La guerre d'Irak, qu'ils ont ardemment souhaitée et préparée, a fait pâlir leur étoile. Mais les néoconservateurs américains, ce groupe d'intellectuels partis de la gauche (souvent du trotskisme) pour occuper, pour certains d'entre eux, des positions de premier plan dans les administrations de Ronald Reagan puis de George W. Bush, auront exercé une influence profonde sur la vie intellectuelle et politique outre-Atlantique. Leur éminence grise, Irving Kristol, est mort il y a quelques jours à l'âge de quatre-vingt neuf ans, moins d'un an après le retour triomphal au pouvoir du «libéralisme» (la gauche au sens américain) honni que représente l'investiture de Barack Obama.
Pour beaucoup d'analystes, le néoconservatisme est un phénomène spécifiquement américain: affirmation vigoureuse des «valeurs américaines» face au relativisme, opposition au libéralisme progressiste, défense du rôle social de la religion et de la tradition, souverainisme et promotion d'une politique étrangère «musclée» - autant de traits qui n'auraient pas cours dans notre «vieille Europe». Pourtant l'observation de l'évolution de la vie intellectuelle française au cours des vingt dernières années conduit à se rendre à l'évidence: il existe bel et bien des convergences frappantes entre une partie significative de notre intelligentsia - qui n'est d'ailleurs pas la moins influente - et les thèses de ces «neocons» qui ont fait couler tant d'encre ces dernières années.
Plusieurs ouvrages récents argumentent dans ce sens: Les Maoccidents de Jean Birnbaum (Stock, 2009) est un réquisitoire implacable contre la «Génération» des ex-maoïstes soixante-huitards.

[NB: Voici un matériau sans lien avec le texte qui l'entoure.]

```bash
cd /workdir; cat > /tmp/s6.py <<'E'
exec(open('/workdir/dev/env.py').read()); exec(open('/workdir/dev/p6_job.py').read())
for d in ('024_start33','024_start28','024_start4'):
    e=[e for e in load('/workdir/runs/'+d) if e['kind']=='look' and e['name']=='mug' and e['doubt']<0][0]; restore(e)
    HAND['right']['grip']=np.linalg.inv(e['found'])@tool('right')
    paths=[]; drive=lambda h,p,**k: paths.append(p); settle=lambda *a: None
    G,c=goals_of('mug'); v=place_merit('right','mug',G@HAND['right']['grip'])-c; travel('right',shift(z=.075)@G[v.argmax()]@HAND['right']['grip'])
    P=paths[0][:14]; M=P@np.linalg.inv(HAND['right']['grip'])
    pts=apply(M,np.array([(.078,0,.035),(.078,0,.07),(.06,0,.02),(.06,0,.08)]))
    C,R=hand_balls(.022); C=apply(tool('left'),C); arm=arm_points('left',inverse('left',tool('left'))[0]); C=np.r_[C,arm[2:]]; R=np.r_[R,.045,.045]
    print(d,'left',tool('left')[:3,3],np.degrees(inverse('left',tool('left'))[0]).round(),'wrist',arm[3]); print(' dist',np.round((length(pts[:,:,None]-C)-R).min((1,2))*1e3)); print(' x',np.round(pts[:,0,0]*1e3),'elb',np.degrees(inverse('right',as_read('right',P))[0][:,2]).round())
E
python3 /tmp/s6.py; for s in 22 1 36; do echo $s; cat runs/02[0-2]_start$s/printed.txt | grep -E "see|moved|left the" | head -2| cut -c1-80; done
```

La pensée anti-68 de Serge Audier (La Découverte, 2008), qui s'intéresse à la lecture de mai 1968, en général d'une grande sévérité, qui s'est peu à peu imposée dans le débat d'idées en France.
Le premier passe au crible la trajectoire de ces normaliens «passés du culte de l'Orient rouge à la défense de l'Occident». Le deuxième décrypte, entre autres développements, les thèses d'un courant qui se réclame de Tocqueville pour mettre en garde contre les dangers de l'évolution de nos démocraties - évolution dont mai 1968 constitue un moment clé. A première vue tout devrait opposer ces deux groupes. Pourtant, leurs conclusions sur la nature et les dangers de la modernité démocratique se recoupent largement - et rejoignent la vision du monde propagée par les néo-conservateurs outre-Atlantique. Daniel Lindenberg, qui publie ces jours-ci Le procès des Lumières (Seuil, 2009), va plus loin: le néoconservatisme serait un phénomène mondialisé, voire majoritaire dans le monde intellectuel.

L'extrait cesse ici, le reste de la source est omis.